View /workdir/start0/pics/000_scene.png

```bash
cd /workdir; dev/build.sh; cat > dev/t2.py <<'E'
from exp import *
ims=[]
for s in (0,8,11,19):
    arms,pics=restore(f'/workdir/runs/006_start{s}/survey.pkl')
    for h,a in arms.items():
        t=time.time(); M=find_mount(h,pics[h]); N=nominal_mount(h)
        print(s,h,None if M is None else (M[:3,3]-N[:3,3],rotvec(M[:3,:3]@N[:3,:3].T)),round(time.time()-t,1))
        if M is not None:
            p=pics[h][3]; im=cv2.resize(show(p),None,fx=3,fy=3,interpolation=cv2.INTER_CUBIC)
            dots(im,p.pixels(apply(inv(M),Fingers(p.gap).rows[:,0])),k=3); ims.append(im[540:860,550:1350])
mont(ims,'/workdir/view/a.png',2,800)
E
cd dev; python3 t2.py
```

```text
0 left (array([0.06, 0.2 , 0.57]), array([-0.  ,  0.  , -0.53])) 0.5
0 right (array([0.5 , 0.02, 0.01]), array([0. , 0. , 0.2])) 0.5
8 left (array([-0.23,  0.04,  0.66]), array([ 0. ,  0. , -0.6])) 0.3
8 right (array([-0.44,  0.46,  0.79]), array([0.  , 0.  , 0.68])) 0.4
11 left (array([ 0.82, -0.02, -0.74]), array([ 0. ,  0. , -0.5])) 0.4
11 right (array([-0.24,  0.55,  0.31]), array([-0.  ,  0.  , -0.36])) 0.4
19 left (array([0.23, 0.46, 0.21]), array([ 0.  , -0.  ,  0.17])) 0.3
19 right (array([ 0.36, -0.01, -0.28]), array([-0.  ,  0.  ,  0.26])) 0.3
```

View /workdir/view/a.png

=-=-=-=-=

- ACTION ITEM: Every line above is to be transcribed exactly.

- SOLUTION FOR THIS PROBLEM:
View /workdir/start0/pics/000_scene.png

```bash
cd /workdir; dev/build.sh; cat > dev/t2.py <<'E'
from exp import *
ims=[]
for s in (0,8,11,19):
    arms,pics=restore(f'/workdir/runs/006_start{s}/survey.pkl')
    for h,a in arms.items():
        t=time.time(); M=find_mount(h,pics[h]); N=nominal_mount(h)
        print(s,h,None if M is None else (M[:3,3]-N[:3,3],rotvec(M[:3,:3]@N[:3,:3].T)),round(time.time()-t,1))
        if M is not None:
            p=pics[h][3]; im=cv2.resize(show(p),None,fx=3,fy=3,interpolation=cv2.INTER_CUBIC)
            dots(im,p.pixels(apply(inv(M),Fingers(p.gap).rows[:,0])),k=3); ims.append(im[540:860,550:1350])
mont(ims,'/workdir/view/a.png',2,800)
E
cd dev; python3 t2.py
```

```text
0 left (array([0.06, 0.2 , 0.57]), array([-0.  ,  0.  , -0.53])) 0.5
0 right (array([0.5 , 0.02, 0.01]), array([0. , 0. , 0.2])) 0.5
8 left (array([-0.23,  0.04,  0.66]), array([ 0. ,  0. , -0.6])) 0.3
8 right (array([-0.44,  0.46,  0.79]), array([0.  , 0.  , 0.68])) 0.4
11 left (array([ 0.82, -0.02, -0.74]), array([ 0. ,  0. , -0.5])) 0.4
11 right (array([-0.24,  0.55,  0.31]), array([-0.  ,  0.  , -0.36])) 0.4
19 left (array([0.23, 0.46, 0.21]), array([ 0.  , -0.  ,  0.17])) 0.3
19 right (array([ 0.36, -0.01, -0.28]), array([-0.  ,  0.  ,  0.26])) 0.3
```

View /workdir/view/a.png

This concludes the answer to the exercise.